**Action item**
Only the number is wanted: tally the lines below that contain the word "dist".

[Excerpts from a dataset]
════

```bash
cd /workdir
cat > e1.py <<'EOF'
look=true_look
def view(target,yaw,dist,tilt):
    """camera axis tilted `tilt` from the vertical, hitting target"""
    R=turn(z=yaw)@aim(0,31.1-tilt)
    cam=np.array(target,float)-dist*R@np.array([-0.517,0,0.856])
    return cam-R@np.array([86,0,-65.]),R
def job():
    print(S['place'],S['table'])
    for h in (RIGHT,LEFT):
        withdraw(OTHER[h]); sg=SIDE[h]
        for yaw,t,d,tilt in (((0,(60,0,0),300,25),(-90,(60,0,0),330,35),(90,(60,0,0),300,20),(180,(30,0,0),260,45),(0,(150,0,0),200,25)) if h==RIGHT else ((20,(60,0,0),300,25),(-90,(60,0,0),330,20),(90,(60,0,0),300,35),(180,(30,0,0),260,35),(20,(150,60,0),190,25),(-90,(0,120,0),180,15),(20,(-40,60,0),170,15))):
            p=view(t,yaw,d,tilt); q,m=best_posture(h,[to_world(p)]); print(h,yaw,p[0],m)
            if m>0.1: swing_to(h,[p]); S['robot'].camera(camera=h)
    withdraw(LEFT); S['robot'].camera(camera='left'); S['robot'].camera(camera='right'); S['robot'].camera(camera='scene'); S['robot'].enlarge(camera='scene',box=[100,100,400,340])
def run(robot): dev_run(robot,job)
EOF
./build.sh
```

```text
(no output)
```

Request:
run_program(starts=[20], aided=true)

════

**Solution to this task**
2